People just love to compare misfortune. People have lots of different reasons, and it’s worth looking at why just about all of them are bad ideas.
Some people like to compare their pain to someone else’s in order to claim a higher level of sympathy. “Oh, you broke your leg? Well, I broke BOTH legs, so give me more sympathy/attention/love/help/whatever.” This is, well, pretty obviously bad.
Some folks want to compare misfortune because they want to give themselves an elevated social status as a result of their reaction. “Oh, you broke your leg? I broke both legs, and you never heard me complain or ask for help. I guess that makes me better than you.” It was painful even to type that sentence ironically.
Then you have the other side of the spectrum – people who compare their pain to other people’s in order to devalue their own experience. “I know I lost both legs in that car accident, but there are people who lost both legs AND an arm, so I shouldn’t complain or I might be seen as dismissive of their pain and suffering.” At least this one is coming from a more altruistic place, but it’s still incorrect.
Look, here’s the reality. Everyone is going to endure some pain. Some people are, even in the most objective sense, going to go through rougher seas than others. But your pain isn’t relative to other people’s, it’s relative to your own life and circumstances.
Let me give you an extreme example: two people get into a car accident, and both of them lose their left hand. On the surface, this is the same thing – but if one of those people was a left-handed brain surgeon and the other one was a right-handed voice actor, their pain might not be the same! I actually experienced a real-life version of this when I worked in prosthetics. Two patients in the same month had almost the exact same injury, resulting in the loss of several fingers on one hand. For the first patient, he told me that the only real difference in his life was he changed how he made his coffee and bought sweatpants instead of jeans. The other patient was a violinist.
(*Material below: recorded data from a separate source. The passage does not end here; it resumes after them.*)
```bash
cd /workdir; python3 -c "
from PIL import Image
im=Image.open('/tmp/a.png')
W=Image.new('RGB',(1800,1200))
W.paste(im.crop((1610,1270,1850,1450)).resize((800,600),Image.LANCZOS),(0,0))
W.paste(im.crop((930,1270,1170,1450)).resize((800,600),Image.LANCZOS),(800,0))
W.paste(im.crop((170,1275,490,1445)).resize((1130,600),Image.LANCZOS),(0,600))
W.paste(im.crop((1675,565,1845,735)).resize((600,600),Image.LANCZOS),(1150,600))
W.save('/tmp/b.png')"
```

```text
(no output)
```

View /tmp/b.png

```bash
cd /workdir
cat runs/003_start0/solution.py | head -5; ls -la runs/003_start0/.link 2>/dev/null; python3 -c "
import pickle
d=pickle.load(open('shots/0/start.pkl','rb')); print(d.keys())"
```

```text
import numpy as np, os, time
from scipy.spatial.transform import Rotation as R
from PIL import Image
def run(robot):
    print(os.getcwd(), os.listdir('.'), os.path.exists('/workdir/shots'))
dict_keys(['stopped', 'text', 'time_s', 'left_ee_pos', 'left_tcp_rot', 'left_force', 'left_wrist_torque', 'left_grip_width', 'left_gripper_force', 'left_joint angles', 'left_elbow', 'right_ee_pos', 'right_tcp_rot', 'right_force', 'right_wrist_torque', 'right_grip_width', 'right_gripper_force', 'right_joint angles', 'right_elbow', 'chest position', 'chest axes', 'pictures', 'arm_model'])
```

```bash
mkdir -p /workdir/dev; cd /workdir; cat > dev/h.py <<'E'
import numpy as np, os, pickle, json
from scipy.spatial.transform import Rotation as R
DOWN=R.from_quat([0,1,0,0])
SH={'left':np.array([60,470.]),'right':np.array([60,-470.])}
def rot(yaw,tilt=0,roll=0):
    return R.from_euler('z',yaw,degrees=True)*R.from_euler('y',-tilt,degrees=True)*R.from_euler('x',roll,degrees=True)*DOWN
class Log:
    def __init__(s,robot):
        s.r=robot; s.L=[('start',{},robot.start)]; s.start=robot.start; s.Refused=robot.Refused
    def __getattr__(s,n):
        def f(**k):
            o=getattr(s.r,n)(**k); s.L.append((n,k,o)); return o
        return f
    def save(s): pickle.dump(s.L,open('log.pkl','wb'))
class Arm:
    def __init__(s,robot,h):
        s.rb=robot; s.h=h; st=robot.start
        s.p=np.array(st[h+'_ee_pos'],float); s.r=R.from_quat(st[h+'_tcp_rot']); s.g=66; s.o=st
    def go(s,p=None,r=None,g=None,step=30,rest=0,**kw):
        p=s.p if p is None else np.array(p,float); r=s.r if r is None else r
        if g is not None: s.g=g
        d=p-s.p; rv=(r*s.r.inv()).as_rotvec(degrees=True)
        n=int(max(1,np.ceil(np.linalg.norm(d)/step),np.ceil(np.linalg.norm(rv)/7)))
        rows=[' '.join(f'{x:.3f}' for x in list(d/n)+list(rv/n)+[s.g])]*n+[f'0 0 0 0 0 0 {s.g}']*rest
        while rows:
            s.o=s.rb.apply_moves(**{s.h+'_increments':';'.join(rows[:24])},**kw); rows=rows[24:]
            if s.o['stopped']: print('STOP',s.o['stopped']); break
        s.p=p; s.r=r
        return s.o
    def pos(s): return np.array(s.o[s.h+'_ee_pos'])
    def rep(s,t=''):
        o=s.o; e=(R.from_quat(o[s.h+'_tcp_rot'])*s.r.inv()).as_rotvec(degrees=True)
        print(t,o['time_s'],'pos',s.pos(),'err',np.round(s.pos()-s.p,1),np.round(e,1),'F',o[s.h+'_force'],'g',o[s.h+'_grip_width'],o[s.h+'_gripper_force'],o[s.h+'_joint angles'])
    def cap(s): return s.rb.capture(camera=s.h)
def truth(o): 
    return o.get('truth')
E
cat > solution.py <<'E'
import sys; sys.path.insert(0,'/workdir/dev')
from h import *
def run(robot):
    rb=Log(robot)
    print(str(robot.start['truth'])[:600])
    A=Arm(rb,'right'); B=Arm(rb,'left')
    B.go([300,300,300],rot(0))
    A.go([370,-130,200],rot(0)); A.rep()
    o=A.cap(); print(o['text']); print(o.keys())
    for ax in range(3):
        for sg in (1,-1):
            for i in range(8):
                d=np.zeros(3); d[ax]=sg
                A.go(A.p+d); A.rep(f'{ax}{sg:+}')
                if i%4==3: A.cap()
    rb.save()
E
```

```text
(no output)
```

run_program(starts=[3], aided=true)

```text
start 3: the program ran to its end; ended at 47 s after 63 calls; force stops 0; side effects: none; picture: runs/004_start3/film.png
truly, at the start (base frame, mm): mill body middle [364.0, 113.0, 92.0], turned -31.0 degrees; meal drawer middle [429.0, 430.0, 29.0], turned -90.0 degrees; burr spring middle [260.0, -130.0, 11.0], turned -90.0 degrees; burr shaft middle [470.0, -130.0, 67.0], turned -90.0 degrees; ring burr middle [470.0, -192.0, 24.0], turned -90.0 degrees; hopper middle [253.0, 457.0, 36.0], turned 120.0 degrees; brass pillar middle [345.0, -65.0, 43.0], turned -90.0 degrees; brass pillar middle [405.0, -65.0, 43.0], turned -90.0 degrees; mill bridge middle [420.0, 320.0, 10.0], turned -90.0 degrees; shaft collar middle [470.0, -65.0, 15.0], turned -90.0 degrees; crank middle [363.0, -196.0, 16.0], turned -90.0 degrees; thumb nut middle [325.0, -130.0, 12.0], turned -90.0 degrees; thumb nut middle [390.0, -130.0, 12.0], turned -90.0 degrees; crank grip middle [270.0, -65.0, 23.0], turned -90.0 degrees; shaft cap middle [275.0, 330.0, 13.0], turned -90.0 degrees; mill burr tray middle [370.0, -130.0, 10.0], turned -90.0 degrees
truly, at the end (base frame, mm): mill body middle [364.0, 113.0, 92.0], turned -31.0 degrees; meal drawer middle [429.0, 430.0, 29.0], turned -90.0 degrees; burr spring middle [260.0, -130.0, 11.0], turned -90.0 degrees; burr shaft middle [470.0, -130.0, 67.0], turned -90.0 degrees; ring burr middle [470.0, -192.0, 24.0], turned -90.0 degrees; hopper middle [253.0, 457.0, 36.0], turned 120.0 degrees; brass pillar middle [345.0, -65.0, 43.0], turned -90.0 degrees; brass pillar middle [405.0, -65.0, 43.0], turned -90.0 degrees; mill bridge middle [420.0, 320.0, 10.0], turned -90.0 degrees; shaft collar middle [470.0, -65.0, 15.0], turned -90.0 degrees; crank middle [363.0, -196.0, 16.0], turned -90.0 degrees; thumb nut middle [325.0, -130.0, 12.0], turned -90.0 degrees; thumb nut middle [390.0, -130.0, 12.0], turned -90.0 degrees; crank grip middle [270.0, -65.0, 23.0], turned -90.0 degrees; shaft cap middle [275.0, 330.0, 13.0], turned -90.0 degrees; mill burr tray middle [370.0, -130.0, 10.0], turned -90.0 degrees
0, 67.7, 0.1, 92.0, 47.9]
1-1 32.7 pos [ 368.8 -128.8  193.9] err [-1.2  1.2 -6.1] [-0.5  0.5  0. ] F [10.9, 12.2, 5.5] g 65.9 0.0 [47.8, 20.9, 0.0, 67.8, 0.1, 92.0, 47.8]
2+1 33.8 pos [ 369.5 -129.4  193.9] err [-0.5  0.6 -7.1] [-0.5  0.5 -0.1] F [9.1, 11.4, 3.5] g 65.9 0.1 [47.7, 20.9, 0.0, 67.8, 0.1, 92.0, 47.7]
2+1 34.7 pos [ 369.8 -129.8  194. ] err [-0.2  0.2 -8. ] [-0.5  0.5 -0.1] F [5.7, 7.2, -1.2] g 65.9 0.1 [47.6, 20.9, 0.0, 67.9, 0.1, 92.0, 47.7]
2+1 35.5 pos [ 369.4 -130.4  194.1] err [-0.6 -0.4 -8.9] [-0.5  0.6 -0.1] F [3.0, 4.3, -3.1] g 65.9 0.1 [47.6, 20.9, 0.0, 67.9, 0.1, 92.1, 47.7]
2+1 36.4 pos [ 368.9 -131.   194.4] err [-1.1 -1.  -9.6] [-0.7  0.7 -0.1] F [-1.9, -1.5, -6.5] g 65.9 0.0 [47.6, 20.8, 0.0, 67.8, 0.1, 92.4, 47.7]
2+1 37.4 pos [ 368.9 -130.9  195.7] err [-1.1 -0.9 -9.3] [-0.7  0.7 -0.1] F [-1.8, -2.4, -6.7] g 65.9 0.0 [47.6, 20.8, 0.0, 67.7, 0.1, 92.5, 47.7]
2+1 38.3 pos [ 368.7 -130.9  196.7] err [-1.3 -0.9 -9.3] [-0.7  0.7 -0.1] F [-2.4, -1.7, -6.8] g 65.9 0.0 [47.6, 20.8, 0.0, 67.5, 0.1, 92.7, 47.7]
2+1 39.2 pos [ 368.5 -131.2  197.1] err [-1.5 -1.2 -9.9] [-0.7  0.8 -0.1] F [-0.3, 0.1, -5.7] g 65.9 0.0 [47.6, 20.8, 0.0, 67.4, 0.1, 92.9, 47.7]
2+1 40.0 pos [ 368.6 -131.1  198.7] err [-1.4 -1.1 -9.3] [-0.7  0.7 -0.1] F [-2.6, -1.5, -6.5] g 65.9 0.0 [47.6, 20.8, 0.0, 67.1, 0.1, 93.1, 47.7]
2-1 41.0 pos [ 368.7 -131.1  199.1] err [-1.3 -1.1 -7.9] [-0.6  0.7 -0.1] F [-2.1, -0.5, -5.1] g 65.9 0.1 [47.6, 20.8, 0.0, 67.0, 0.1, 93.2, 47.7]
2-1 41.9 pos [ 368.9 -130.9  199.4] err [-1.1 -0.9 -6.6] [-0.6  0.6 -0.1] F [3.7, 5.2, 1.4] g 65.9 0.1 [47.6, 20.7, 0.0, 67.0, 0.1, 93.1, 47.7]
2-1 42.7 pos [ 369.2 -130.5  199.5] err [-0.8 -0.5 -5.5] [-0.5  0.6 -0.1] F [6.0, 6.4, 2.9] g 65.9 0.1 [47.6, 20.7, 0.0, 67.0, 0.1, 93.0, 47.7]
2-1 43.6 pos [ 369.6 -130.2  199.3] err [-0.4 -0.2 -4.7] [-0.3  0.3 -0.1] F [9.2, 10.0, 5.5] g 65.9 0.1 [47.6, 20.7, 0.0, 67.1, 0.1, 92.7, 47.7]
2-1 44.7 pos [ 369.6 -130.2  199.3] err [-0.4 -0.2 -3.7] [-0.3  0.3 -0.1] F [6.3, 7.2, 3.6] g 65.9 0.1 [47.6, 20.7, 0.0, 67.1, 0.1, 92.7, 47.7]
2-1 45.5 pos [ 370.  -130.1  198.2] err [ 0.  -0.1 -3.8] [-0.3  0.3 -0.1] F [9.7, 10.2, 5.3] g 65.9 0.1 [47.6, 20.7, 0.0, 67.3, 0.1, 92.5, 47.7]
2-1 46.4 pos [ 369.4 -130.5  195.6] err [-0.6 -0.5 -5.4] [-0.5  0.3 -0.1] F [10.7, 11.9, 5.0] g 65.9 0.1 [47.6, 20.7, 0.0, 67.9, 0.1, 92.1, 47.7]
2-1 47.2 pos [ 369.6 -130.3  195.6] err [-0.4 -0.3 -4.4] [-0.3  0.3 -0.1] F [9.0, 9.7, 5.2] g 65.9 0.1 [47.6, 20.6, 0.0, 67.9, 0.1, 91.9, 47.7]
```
All this is to say that pain, suffering, loss and misfortune aren’t objective things. Not only could the exact same event be different levels of bad for different people, it might not even be bad for some folks! So trying to compare your roll of the dice to anyone else’s is a fool’s game to begin with. You can’t compare rotten apples to rotten oranges.
But on an even deeper level, even if there was some objective measure, it wouldn’t help you. Let’s say you could concretely determine that yes, you had in fact endured more “suffering points” than another person. This would fall into the category of information that’s “true, but not helpful.” Would knowing this help you lessen your pain? Solve your problems? Improve your circumstances?
Nope.
Pain, in addition to being non-relative, is not zero-sum. The same is true of sympathy. There’s plenty to go around of both.
Be understanding of others. Be focused on yourself.